On Monday, Red Bull Racing confirmed the rumours circulating in the Singapore GP paddock: that from 2018 onwards it will be known as Aston Martin Red Bull Racing.

What the Aston Martin deal means for Red Bull

The dynamics of this are based around title sponsorship, rather than engine manufacturing or branding and the team's chassis are not going to be known as Aston Martins.

In that sense, this is a very similar deal to the one Red Bull had with another luxury car maker, Infiniti, during its dominant years from 2011-13.

That deal ended when Renault started its own F1 team and Red Bull lost its status as the works-engined outfit.

One key difference is that most people who follow F1 will already know what Aston Martin is, whereas with Infiniti there were many who still didn't know what the product was after several years of being prominent on Sebastian Vettel's championship-winning cars.

The comparisons with the Infiniti partnership are even more valid when you consider that Christian Horner has done both deals with the same man: Andy Palmer was CEO of Infiniti and is today CEO of Aston Martin.

The story that Aston Martin wants to tell here is one of innovation and technology.

The company will embed engineers in the Red Bull campus in Milton Keynes, which is only half an hour's drive from the Aston Martin base, and the partnership will also work on more projects like the Aston Martin Valkyrie supercar, a limited run of 15 cars at $2.6 million apiece that was snapped up by buyers.

The Valkyrie is Aston's 1,000 horsepower V12-powered rival to the Mercedes-AMG Project One, which was announced recently and which shows a new trend for limited edition F1-inspired supercars, priced in the millions of dollars, which sell to the super rich.

Aston Martin Valkyrie
Aston Martin Valkyrie

Photo by: Motor1

The halo effect of pairing Aston's engineers and designers with Adrian Newey and his staff is clearly a compelling proposition for the Aston Martin management and it's giving some sheen to the road car brand in the eyes of buyers.

The two companies claim that a combined 110 new jobs will be created to work on new supercar projects together at a new Advanced Performance Centre in Milton Keynes.

There's only one problem: the engine

Aston Martin Red Bull Racing F1 team has a serious problem to deal with in the short term, which is to find a competitive engine.

It will lose its supply of Renault units from the end of 2018, and although it is testing out the works Honda engines in the Toro Rosso next season, few hold out much hope that this will be the silver bullet that ends Red Bull's weakness in this area.

All the noises from sources with knowledge of the Honda F1 project suggest that the fixes necessary to change the management culture and make that engine competitive are not in place and there is little sign of that changing.

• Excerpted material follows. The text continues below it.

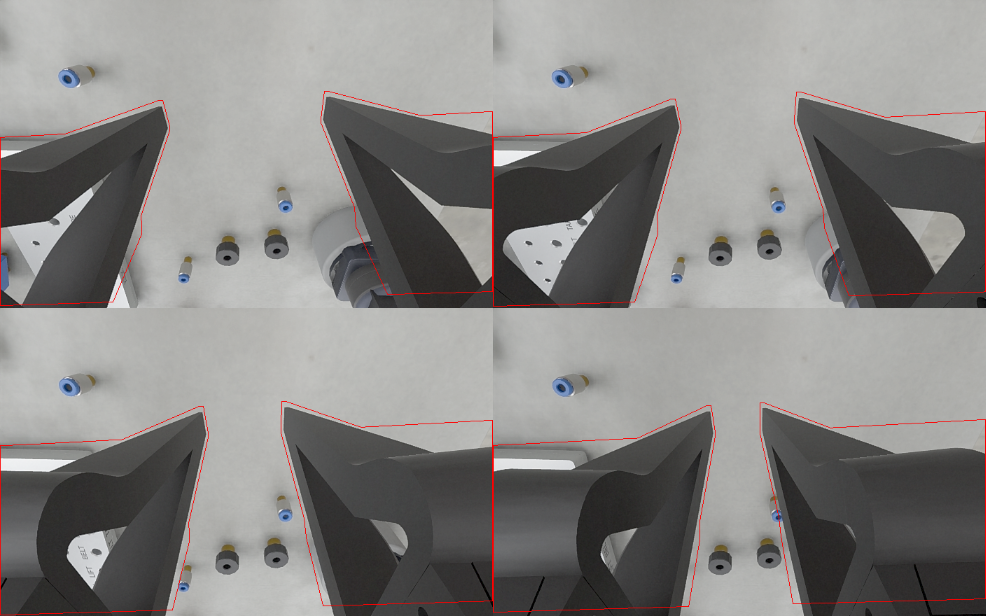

Another difficult year is in prospect for 2018 and it would take a massive leap of faith - or the ability for Red Bull and its proxies (like Mario Illien) to directly intervene in the programme in the next 12 months - to make it a viable bet for the main Red Bull team in 2019.

The discussions around future F1 engine technology continue, driven by Ross Brawn and his team, but the latest noises are that the manufacturers seem to be pushing for the continuation of the MGU-H component of the hybrid system, which is the costly and complex element.

Palmer has stopped short of getting involved on the engine building side, as Aston is tiny in comparison with Mercedes and even Ferrari, but did note rather optimistically: "The power unit discussions (in Formula 1) are of interest to us, but only if the circumstances are right.

"We are not about to enter an engine war with no restrictions in cost or dynamometer hours but we believe that, if the FIA can create the right environment, we would be interested in getting involved."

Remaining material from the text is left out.